This skill leverages Alpaca's brokerage API through MCP (Model Context Protocol) to access live portfolio data, ensuring analysis is based on actual current positions rather than manually entered data.
When to Use
Invoke this skill when the user requests:
- "Analyze my portfolio"
- "Review my current positions"
- "What's my asset allocation?"
- "Check my portfolio risk"
- "Should I rebalance my portfolio?"
- "Evaluate my holdings"
- "Portfolio performance review"
- "What stocks should I buy or sell?"
- Any request involving portfolio-level analysis or management
Prerequisites
Alpaca MCP Server Setup
This skill requires Alpaca MCP Server to be configured and connected.

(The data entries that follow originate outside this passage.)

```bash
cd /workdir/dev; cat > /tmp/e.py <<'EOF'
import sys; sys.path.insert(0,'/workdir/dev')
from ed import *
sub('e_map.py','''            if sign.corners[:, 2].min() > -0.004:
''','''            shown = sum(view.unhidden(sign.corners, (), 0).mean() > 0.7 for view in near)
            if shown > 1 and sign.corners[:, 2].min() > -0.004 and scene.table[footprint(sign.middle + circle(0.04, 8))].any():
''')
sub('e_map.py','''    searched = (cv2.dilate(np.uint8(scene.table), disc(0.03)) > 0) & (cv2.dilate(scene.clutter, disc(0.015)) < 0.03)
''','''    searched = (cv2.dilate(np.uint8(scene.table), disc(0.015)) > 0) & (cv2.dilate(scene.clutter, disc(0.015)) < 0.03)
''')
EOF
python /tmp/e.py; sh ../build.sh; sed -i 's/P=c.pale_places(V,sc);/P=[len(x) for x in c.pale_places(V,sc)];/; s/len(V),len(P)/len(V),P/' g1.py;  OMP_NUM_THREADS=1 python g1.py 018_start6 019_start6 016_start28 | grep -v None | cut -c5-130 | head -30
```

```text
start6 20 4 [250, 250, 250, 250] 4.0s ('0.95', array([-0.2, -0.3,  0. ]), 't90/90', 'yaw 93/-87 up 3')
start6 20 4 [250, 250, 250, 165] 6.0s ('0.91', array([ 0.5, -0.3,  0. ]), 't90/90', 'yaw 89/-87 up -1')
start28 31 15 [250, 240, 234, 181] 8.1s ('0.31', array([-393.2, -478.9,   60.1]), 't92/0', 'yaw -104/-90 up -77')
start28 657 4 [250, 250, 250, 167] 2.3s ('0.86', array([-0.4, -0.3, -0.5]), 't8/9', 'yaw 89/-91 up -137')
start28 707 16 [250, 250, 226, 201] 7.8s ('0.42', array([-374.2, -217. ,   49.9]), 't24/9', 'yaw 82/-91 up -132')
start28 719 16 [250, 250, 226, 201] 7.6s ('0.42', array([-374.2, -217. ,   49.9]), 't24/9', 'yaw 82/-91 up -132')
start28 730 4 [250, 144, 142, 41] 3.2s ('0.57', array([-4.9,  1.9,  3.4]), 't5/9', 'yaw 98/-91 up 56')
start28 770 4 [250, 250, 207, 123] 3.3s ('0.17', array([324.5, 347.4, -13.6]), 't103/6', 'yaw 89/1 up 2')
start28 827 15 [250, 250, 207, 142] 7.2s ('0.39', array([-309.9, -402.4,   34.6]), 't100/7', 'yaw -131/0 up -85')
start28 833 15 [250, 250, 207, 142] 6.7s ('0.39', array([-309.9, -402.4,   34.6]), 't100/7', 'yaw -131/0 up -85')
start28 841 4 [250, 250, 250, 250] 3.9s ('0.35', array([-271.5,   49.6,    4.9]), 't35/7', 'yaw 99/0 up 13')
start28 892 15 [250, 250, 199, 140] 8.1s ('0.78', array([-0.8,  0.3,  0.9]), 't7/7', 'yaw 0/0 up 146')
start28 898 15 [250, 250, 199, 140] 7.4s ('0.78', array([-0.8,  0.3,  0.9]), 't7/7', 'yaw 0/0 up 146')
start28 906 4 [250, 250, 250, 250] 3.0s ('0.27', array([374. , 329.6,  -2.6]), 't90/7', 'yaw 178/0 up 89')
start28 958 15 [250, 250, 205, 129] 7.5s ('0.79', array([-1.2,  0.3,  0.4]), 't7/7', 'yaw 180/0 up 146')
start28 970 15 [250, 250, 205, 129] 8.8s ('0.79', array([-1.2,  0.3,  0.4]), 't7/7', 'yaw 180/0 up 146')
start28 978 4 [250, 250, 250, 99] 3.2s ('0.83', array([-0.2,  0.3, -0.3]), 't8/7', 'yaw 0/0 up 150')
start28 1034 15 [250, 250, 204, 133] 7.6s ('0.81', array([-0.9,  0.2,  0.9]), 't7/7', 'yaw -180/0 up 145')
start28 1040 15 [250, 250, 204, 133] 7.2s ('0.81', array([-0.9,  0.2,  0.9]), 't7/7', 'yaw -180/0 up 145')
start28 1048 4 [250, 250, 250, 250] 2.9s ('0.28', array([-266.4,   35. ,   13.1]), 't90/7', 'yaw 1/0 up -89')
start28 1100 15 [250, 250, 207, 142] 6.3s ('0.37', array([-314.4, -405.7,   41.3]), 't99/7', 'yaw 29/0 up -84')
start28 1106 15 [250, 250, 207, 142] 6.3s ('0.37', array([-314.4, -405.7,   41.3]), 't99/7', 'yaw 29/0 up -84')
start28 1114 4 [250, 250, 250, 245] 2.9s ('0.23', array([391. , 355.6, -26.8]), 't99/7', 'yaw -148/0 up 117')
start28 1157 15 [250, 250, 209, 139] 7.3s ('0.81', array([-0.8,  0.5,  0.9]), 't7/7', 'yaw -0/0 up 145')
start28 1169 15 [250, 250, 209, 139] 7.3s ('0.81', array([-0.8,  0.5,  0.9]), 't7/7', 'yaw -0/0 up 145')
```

The MCP server provides access to:
- Current portfolio positions
- Account equity and buying power
- Historical positions and transactions
- Market data for held securities
MCP Server Tools Used:
get_account_info- Fetch account equity, buying power, cash balanceget_positions- Retrieve all current positions with quantities, cost basis, market valueget_portfolio_history- Historical portfolio performance data- Market data tools for price quotes and fundamentals
If Alpaca MCP Server is not connected, inform the user and provide setup instructions from references/alpaca_mcp_setup.md.
Workflow
Step 1: Fetch Portfolio Data via Alpaca MCP
Use Alpaca MCP Server tools to gather current portfolio information:
1.1 Get Account Information:
Use mcp__alpaca__get_account_info to fetch:
- Account equity (total portfolio value)
- Cash balance
- Buying power
- Account status
1.2 Get Current Positions:
Use mcp__alpaca__get_positions to fetch all holdings:
- Symbol ticker
- Quantity held
- Average entry price (cost basis)
- Current market price
- Current market value
- Unrealized P&L ($ and %)
- Position size as % of portfolio
1.3 Get Portfolio History (Optional):
Use mcp__alpaca__get_portfolio_history for performance analysis:
- Historical equity values
- Time-weighted return calculation
- Drawdown analysis
Data Validation:
- Verify all positions have valid ticker symbols
- Confirm market values sum to approximate account equity
- Check for any stale or inactive positions
- Handle edge cases (fractional shares, options, crypto if supported)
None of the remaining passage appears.